I’d wager that Tom knows full well that this is Matthew Waterhouse, who played Adric for the majority of Tom’s final season. In DWM 424, Matthew said: “You want to work with actors who are fun to be around and generous, and Tom was not by nature a generous actor… He could be pretty unpleasant at times.”

Tom responds: “He says, in this interview, how coarse I am, and how drunk I often was. Now, I don’t want to make a big thing out of it, or suggest that Matthew is exaggerating just to sell a few books, but there are plenty of other people who say that I was amusing to work with. Look, I don’t want to be unkind about Matthew, because he was a tiny little fragment, really. I don’t know how he arrived on the scene, but he wasn’t a trained actor. John found him in the post room, I think. Because of his amazing appearance, Matthew should have played Adric like Sabu – a little wild boy who couldn’t speak. I would talk to him rather like Basil Fawlty talks to Manuel, and he’d just nod or shake his head. But John didn’t like that idea.”

Apparently, on Matthew’s first day of rehearsals, Tom only spoke to him once, to tell him to “Piss off!” Might Tom have behaved a little harshly towards his inexperienced, adolescent co-star? After all, Matthew was only 18 when he started on Doctor Who.

“I’m bound to have appeared unfair to some people,” reasons Tom, “but I was the one who was always out front with the children. I was in schools and on the road. I was insatiable in my desire to be near the audience. I signed thousands of birthday cards. I was a hero. That was a wonderful thing – so agreeable to one’s ego. I had never felt so real at a time of my life when I was so utterly fictional.”

In which case, it must have been hard not to be consumed by the part.

“Well, I don’t know. What happened was, other people were changing – directors would retire or go to other jobs, and so would producers – and I was still there, so the incoming people had ideas about how the programme should be, but it was hard to get past me. I was extremely demanding. I was an obstacle.”

Did anyone on Doctor Who intimidate Tom? Lalla Ward, who played the second Romana, once told DWM: “I think Tom actually admits that he feels intimidated by me, in the nicest possible way.”

“I wasn’t intimidated by Lalla,” counters Tom, “although I have such a regard for her. I don’t think I was intimidated by anyone, but I was very impressed by the standard of visiting actors. I remember the bliss of working with Graham Crowden [Soldeed in The Horns of Nimon, 1979-80]. He got the laughs. He was wonderful. There was no-one quite like him. Wonderful man. He was considered for Doctor Who at one time.”

This was when Jon Pertwee left. Crowden was offered the role, but he wasn’t prepared to commit to a long-running series, so it was offered to Tom instead. Eleven years ago, I interviewed Crowden – who passed away this October – and he explained: “I seriously considered accepting [the part]. In the end, I decided not to do it, because I didn’t want to be typecast… Perhaps it sounds rather pompous, but I really didn’t want to be on television purely as a commercial product.”

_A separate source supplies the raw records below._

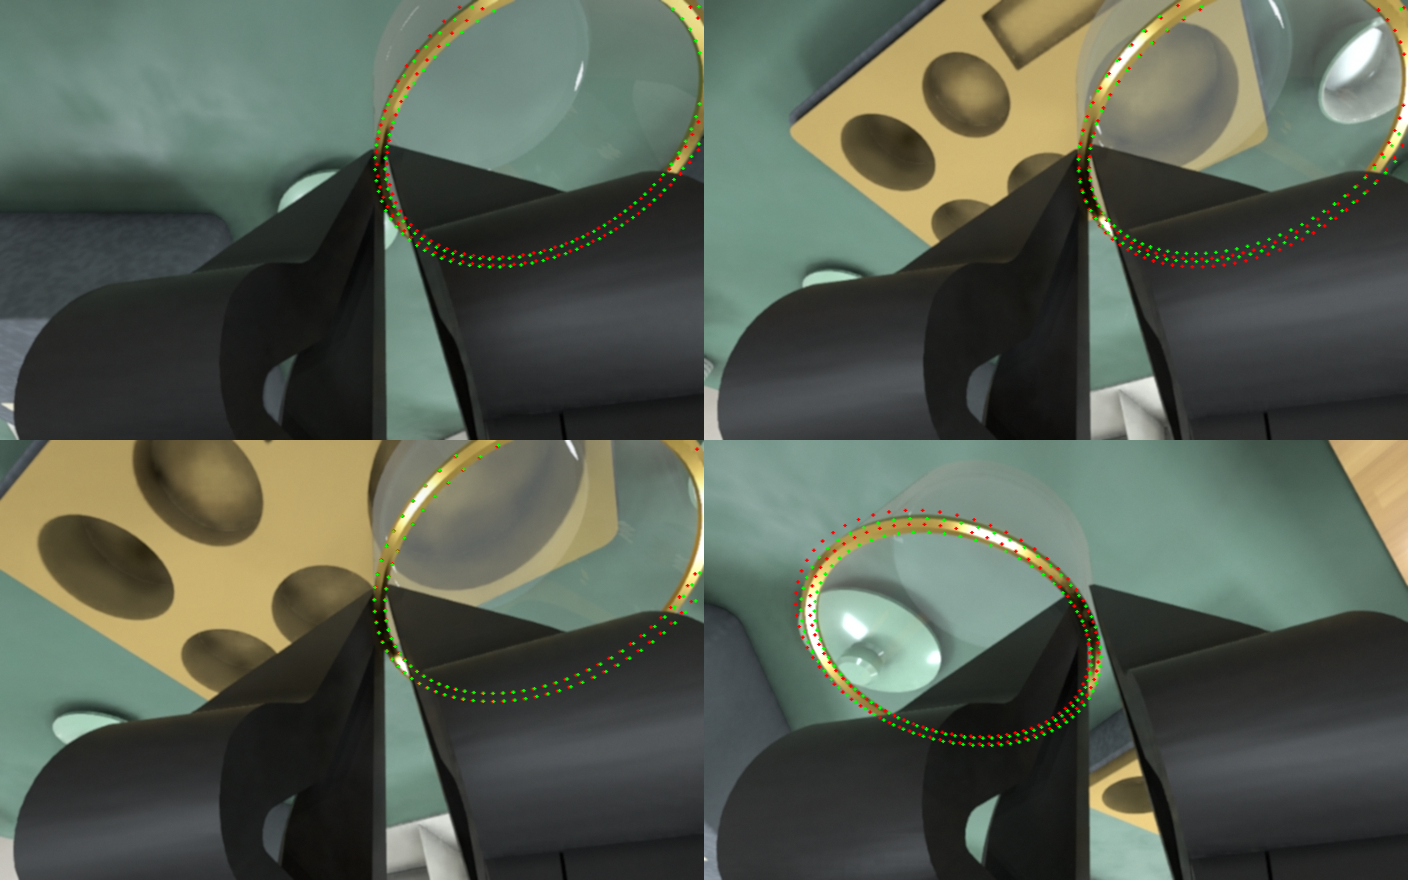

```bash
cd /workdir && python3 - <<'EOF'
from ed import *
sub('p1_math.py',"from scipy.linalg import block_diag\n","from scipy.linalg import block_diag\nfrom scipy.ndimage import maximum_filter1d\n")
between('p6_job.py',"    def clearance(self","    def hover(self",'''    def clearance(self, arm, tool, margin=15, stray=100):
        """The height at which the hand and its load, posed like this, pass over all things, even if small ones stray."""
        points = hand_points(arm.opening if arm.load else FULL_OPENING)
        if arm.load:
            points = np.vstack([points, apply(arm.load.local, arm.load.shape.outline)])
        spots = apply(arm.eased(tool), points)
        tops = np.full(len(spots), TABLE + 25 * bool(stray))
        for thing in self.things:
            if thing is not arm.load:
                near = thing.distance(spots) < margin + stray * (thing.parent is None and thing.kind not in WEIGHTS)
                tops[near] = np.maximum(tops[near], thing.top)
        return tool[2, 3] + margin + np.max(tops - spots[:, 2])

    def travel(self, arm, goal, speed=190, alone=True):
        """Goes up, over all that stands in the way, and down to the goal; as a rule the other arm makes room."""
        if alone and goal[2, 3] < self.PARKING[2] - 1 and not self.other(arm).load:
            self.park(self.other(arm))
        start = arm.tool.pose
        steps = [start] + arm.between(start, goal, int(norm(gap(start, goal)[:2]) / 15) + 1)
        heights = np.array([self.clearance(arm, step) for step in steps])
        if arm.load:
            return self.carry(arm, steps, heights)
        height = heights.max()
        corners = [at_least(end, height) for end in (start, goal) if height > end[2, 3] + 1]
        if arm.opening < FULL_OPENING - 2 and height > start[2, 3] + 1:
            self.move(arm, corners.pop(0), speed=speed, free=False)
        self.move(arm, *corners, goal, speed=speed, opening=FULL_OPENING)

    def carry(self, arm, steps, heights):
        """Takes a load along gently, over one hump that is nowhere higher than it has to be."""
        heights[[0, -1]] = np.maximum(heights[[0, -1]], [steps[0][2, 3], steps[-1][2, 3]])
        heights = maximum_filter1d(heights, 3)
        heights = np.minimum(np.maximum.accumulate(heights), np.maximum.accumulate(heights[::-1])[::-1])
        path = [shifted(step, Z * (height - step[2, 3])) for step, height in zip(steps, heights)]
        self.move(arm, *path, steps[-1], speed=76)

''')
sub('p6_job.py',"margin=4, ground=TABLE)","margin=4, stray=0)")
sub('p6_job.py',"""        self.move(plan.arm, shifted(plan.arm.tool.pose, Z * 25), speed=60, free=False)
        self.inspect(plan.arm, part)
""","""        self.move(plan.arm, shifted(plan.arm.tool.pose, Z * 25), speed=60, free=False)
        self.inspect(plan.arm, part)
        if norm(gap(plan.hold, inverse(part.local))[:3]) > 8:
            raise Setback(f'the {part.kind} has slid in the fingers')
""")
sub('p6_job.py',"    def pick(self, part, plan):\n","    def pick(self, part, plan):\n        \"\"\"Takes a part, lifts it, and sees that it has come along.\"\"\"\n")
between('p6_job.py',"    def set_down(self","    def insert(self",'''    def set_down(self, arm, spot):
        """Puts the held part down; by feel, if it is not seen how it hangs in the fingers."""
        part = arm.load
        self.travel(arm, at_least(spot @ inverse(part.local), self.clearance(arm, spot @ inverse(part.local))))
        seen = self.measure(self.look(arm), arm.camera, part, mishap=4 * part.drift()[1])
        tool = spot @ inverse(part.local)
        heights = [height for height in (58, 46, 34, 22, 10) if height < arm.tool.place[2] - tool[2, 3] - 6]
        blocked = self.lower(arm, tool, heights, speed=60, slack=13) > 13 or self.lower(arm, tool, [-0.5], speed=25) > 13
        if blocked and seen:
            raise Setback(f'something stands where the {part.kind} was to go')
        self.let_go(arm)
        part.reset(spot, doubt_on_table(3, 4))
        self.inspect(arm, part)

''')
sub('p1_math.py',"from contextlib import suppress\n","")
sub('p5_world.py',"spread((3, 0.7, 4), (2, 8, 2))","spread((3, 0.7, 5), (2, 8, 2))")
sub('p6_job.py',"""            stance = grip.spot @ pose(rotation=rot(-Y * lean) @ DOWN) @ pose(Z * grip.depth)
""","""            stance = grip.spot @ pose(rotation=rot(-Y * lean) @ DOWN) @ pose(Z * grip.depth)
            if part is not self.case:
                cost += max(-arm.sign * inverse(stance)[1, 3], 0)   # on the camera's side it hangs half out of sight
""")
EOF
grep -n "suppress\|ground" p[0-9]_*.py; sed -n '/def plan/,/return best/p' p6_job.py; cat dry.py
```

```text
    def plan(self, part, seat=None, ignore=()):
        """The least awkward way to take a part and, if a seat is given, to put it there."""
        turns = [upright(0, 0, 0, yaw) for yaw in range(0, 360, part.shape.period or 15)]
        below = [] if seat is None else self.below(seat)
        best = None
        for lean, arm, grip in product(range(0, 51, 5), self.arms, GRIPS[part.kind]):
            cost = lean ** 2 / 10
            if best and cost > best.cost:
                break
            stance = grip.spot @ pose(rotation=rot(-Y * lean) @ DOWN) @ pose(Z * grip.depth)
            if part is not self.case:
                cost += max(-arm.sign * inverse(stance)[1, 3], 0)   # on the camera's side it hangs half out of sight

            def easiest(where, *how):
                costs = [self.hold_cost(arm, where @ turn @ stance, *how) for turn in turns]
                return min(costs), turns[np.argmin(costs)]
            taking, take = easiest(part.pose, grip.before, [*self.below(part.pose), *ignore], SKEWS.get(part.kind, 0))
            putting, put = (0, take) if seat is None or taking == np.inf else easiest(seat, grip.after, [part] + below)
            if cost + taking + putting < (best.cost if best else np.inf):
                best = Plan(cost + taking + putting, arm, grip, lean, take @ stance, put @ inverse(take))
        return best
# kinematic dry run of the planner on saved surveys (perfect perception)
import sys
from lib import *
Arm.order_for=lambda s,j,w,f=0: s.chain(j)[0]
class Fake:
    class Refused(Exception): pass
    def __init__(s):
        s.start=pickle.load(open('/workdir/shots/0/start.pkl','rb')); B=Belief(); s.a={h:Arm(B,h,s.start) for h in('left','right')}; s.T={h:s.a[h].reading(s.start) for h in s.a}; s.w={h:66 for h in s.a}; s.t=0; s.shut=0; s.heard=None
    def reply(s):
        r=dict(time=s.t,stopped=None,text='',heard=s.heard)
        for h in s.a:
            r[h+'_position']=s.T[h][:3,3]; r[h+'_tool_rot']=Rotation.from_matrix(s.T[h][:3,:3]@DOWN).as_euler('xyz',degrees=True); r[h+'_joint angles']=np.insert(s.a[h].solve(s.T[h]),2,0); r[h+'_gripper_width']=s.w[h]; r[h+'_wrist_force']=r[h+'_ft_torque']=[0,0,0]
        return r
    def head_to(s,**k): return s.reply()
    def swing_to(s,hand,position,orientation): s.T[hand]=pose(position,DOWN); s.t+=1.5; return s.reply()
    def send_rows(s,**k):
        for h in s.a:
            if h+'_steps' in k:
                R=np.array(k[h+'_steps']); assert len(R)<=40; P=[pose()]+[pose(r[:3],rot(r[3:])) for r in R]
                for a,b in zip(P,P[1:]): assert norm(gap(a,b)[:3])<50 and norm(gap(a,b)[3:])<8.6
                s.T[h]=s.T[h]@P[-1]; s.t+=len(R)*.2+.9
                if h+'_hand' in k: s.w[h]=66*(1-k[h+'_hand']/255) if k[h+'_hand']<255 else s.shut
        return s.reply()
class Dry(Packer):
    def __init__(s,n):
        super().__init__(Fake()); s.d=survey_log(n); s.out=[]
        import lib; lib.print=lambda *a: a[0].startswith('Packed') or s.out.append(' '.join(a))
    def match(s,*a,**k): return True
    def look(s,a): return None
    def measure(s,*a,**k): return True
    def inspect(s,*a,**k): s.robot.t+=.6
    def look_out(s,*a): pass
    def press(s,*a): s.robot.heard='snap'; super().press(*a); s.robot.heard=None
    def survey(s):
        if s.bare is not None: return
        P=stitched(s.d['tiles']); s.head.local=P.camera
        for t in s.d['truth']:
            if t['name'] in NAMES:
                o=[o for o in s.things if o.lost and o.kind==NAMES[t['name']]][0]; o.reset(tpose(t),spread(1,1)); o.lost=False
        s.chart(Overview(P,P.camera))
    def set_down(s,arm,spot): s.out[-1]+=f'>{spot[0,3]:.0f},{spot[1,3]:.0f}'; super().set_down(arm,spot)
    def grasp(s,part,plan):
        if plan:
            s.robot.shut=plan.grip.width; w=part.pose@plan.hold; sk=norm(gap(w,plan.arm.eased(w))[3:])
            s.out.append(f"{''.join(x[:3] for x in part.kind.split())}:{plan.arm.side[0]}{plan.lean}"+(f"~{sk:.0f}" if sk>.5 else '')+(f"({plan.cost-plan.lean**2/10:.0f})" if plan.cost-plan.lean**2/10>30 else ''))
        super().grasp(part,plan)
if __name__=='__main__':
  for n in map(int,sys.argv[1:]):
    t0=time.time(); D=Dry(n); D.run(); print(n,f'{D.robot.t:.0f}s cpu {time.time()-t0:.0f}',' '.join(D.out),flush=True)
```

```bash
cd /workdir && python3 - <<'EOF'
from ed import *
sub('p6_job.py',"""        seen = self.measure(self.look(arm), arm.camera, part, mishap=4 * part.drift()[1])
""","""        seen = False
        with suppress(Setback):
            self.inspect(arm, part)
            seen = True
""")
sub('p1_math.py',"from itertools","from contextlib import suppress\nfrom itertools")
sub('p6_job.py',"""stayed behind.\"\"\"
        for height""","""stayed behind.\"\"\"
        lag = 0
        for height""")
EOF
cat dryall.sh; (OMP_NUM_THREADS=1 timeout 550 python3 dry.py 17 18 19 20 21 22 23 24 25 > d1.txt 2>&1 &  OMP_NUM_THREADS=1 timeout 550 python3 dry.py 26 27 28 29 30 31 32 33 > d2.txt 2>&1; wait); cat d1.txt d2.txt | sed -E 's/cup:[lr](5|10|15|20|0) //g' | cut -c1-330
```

I tell Tom this, and he says: “It never occurred to me that I’d be typecast, although I was. And I never thought of the role as a commercial product, because I was… well, I was playing this slightly messianic alien. He isn’t violent, he doesn’t get his leg over the girl, he doesn’t steal, and he’s rather wry, and adorable, and mysterious. He’s lived for 900 years or something. He lives the life of the old patriarchs of the Old Testament. That’s not commercial. He’s special.”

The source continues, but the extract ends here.